BEIJING - The fourth Made in India Show in Beijing, the multi-sectoral exhibition organized by the Confederation of Indian Industry (CII) in partnership with the Indian Embassy, was held on September 8-11 amid a backdrop of booming bilateral trade.

Recently released statistics from China's customs authorities reveal that Sino-Indian trade in the first seven months of 2006 reached US$13.6 billion, up 27% from the same period the previous year. It's thus widely expected that the trade target set



during Chinese Premier Wen Jiabao's visit to India in April 2005, of $20 billion by 2008, will actually be met by the end of this year.

Indeed, since the start of the new century, every ambitious target set for bilateral trade has been exceeded, the statistics zooming ever upward with a momentum seemingly of their own.

In 2005, India-China trade increased by 37% over 2004 to touch $18.7 billion. Just three years earlier, in 2002, the total volume of bilateral trade was a paltry $5 billion. China replaced Japan as India's top trading partner in Northeast Asia a few years ago and is now on track to overtake the United States to become India's No 1 trading partner in the world within the next few years. Indo-US trade stands at about $30 billion.

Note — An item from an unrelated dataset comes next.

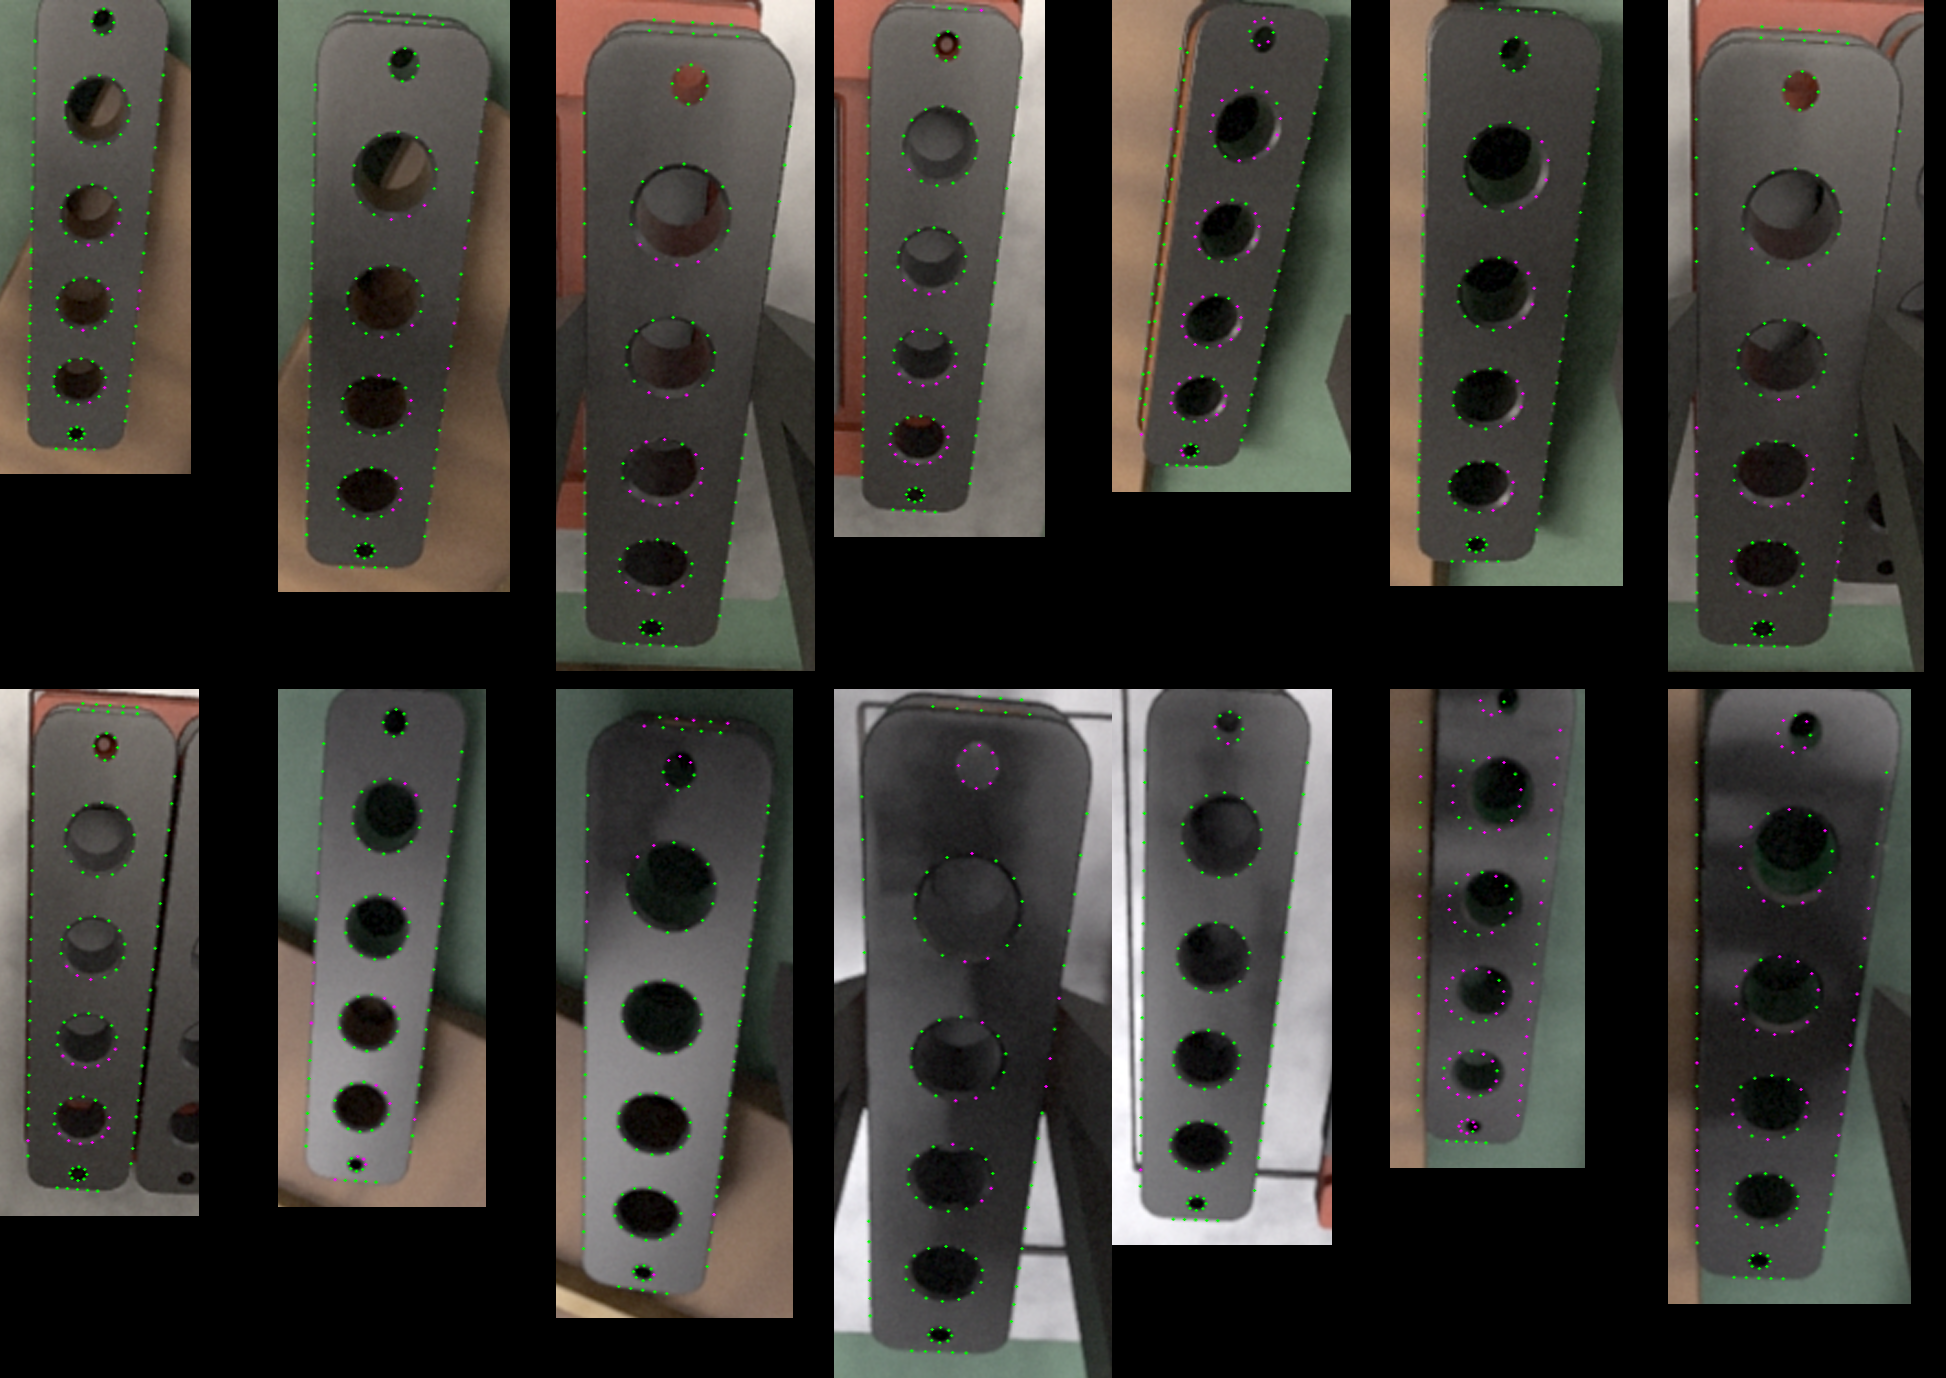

Last year more than 100 bilateral-trade delegations crossed the Himalayas to seek out opportunities for trade and investment. More than 80 Indian companies have set up shop in China and some 45 Chinese firms now have operations in India. On the surface, this is a veritable economic renaissance providing evidence for the emergence of an economic colossus - "Chindia" - that brings together the might of two of the world's fastest-growing economies.

But scratching the surface reveals any celebration of Chindia to be chimerical. Serious, continuing flaws in the structural composition of trade and a disappointingly low investment engagement mean that there are many miles to go before the Sino-Indian economic relationship has the kind of significance that exists in China's relations with its truly weighty trading partners.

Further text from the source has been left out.